Ulcers are usually deep and submucosal, and severe necrosis can reach the muscle layer and serosa layer, and even perforation, such as invasion of small arteries, can cause severe bleeding. This period usually occurs in the third week of onset.

(4) Healing period

This is equivalent to the fourth week of onset. The granulation tissue of the ulcer filled it with hyperplasia, and the epithelium of the edge of the ulcer regenerated and covered and healed.
Typhoid Intestinal Disease A: Myeloid swelling, B: Necrotic, C: Ulcer

2, other lesions Mesenteric lymph nodes, liver, spleen and bone marrow due to the activation of macrophages cause the corresponding tissues and organs to enlarge. Microscopic examination showed typhoid granuloma and focal necrosis.

Myocardial fibers may have edema or even necrosis, renal tubular epithelial cells may have edema and pale red papules (roseola) appear on the skin. Coagulation necrosis often occurs in the diaphragm, rectus abdominis and adductor muscles transsexual).

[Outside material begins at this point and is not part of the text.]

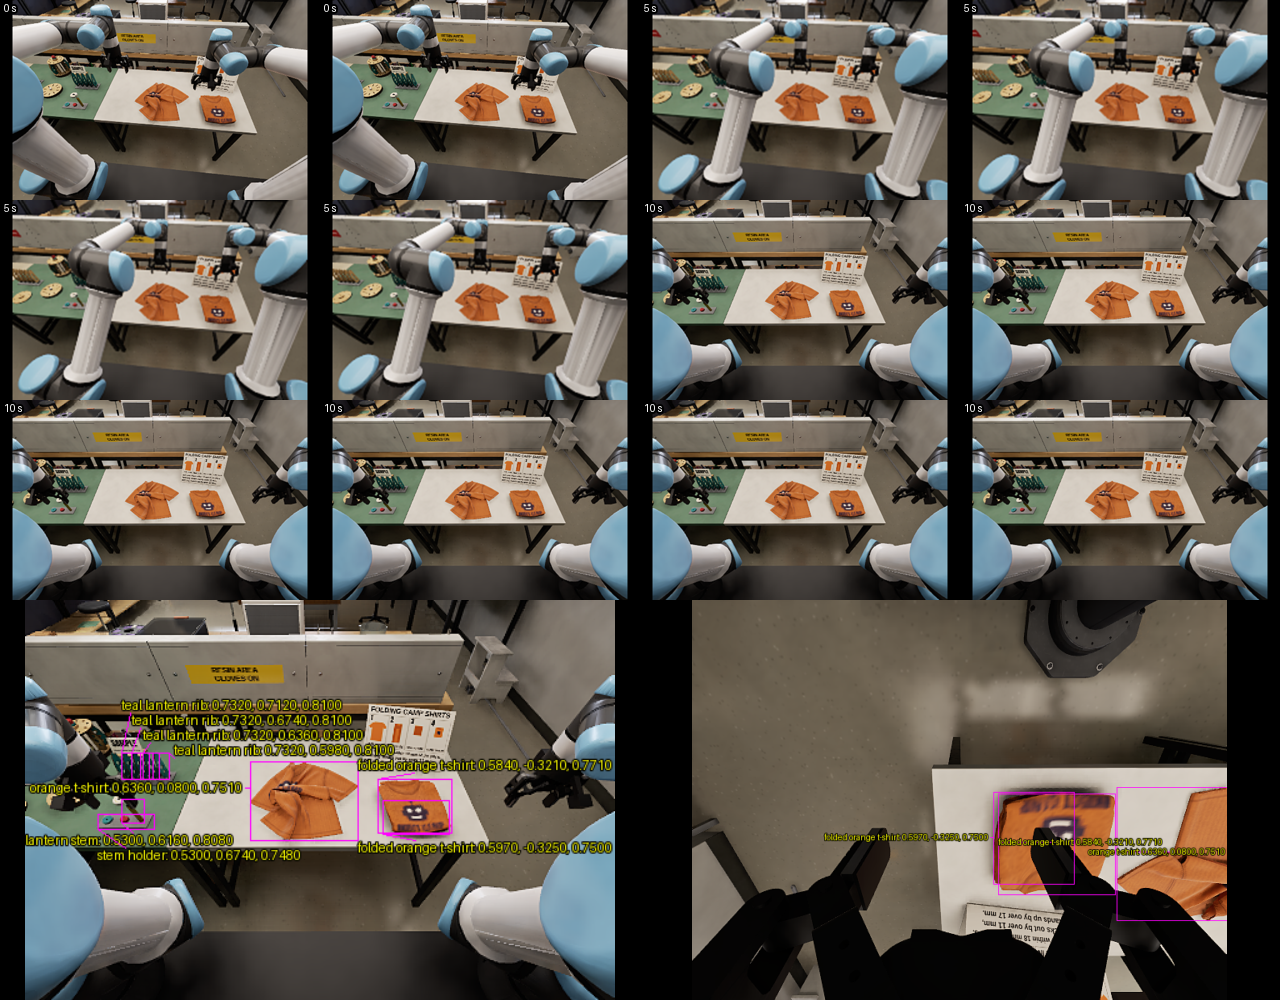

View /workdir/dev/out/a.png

Clinically, myalgia and skin irritation occur. Most patients with typhoid fever have no obvious lesions in the gallbladder, but typhoid bacteria can multiply in bile.
Even after the patient's clinical recovery, the bacteria can still survive in the bile and be excreted from the intestine through the bile.
They are still carriers in a certain period of time, and some patients can even become chronic carriers or carriers for life.

Typhoid patients may have complications such as intestinal bleeding, intestinal perforation, and bronchial pneumonia. If there are no complications, it usually heals in 4-5 weeks. Chronic infections can also affect joints, bones, meninges and other areas.